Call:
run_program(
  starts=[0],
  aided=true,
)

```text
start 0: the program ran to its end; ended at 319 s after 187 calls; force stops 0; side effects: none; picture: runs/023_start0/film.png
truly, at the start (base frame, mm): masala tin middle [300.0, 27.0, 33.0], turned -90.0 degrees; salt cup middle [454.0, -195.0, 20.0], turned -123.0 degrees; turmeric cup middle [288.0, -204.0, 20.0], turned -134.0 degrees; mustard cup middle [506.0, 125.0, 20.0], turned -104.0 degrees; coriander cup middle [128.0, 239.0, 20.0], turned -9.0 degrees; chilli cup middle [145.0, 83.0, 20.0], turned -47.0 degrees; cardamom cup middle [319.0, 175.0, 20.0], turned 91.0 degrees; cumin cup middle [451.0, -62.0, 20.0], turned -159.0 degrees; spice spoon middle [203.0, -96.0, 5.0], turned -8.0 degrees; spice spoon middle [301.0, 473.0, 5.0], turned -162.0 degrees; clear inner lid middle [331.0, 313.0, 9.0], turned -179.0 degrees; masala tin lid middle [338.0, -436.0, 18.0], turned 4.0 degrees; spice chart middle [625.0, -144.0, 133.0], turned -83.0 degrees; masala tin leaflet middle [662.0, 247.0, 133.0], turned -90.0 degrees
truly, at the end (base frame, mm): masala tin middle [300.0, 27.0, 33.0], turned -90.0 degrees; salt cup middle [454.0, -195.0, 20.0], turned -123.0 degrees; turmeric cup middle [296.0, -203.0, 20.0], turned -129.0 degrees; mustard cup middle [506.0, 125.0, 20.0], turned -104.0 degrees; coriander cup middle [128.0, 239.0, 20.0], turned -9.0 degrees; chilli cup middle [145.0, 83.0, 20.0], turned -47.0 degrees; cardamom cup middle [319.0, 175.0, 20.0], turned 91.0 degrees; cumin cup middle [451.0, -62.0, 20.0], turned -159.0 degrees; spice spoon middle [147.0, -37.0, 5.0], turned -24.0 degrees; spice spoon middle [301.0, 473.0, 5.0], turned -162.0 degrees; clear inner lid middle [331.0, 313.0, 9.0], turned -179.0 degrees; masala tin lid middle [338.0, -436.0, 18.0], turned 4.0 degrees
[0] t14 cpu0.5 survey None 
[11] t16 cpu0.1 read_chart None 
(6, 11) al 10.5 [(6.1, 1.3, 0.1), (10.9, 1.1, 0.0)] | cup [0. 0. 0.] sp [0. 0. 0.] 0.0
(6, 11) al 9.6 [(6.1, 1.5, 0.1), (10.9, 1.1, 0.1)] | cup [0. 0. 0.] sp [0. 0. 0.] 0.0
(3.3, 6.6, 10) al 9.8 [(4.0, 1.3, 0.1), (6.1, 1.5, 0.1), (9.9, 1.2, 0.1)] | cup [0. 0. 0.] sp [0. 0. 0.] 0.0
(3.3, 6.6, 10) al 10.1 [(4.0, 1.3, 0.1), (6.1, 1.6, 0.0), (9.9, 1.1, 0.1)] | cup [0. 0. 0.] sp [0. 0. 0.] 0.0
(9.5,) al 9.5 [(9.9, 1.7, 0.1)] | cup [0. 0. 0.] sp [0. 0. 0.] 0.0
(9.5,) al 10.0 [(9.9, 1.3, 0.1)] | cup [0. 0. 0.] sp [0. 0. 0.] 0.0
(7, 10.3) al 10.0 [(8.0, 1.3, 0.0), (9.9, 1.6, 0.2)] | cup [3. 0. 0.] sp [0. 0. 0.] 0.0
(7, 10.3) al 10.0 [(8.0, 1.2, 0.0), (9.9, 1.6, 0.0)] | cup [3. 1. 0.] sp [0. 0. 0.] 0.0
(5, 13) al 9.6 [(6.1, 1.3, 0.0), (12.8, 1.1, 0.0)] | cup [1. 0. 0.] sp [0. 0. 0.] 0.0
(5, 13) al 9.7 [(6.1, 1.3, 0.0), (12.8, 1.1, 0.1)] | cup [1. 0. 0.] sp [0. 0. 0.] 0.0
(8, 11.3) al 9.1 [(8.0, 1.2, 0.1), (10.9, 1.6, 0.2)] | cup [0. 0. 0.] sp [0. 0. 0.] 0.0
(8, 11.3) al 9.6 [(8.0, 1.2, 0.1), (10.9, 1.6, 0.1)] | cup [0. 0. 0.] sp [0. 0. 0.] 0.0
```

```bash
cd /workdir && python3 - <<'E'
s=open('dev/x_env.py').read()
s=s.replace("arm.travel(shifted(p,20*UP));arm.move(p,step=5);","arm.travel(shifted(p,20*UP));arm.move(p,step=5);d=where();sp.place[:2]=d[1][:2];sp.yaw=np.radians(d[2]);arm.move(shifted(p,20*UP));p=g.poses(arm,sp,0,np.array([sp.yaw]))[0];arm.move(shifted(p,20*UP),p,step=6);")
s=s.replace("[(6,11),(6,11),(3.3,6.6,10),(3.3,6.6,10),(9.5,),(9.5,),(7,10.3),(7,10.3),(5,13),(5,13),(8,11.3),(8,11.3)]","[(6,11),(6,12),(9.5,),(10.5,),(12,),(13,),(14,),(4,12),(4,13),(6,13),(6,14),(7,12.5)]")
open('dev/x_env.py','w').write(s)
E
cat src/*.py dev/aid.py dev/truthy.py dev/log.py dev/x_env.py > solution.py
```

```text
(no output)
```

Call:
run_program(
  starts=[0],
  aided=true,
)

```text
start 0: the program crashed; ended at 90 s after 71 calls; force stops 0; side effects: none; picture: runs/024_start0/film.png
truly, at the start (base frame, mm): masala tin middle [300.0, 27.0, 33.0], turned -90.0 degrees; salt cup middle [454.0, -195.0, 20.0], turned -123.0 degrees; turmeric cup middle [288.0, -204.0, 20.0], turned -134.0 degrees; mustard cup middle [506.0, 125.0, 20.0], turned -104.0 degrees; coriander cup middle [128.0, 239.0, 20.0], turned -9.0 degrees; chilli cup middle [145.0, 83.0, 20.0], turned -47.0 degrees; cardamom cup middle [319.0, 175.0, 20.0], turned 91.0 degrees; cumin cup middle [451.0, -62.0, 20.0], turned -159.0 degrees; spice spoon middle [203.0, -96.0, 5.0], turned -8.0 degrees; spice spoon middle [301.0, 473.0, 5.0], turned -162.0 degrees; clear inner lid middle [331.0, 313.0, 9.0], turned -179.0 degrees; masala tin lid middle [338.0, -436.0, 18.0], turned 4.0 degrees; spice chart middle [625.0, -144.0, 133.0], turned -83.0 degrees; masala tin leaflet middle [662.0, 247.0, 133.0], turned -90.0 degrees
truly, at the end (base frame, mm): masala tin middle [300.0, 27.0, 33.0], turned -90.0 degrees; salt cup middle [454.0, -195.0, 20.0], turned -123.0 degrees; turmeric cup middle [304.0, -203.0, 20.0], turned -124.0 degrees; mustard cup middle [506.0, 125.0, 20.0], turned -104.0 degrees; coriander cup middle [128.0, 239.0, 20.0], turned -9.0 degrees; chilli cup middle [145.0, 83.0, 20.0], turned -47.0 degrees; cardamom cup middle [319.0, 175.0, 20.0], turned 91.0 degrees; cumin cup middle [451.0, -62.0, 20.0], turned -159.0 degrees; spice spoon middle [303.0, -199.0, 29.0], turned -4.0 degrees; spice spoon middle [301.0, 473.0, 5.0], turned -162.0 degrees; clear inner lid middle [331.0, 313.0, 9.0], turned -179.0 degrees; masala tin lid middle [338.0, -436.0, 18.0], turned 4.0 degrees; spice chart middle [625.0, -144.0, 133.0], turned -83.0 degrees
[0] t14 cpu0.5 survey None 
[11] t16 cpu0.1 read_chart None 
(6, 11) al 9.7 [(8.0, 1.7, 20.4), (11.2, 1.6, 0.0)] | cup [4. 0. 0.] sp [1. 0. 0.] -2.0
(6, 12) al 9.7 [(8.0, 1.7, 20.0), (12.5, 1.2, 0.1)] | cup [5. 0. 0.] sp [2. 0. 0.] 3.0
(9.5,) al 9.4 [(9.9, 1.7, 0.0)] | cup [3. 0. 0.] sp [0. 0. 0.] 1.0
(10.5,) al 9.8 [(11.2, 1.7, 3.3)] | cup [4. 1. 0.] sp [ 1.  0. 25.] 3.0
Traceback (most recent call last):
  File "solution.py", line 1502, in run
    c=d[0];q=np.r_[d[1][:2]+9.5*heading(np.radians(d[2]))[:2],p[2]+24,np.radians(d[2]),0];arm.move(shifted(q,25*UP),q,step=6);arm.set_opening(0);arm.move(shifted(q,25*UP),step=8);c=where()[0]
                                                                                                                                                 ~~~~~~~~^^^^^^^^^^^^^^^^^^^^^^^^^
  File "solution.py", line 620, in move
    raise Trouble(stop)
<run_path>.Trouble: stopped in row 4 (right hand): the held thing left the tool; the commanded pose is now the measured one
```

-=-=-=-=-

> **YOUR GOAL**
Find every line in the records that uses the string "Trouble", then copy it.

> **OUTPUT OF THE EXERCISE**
    raise Trouble(stop)
<run_path>.Trouble: stopped in row 4 (right hand): the held thing left the tool; the commanded pose is now the measured one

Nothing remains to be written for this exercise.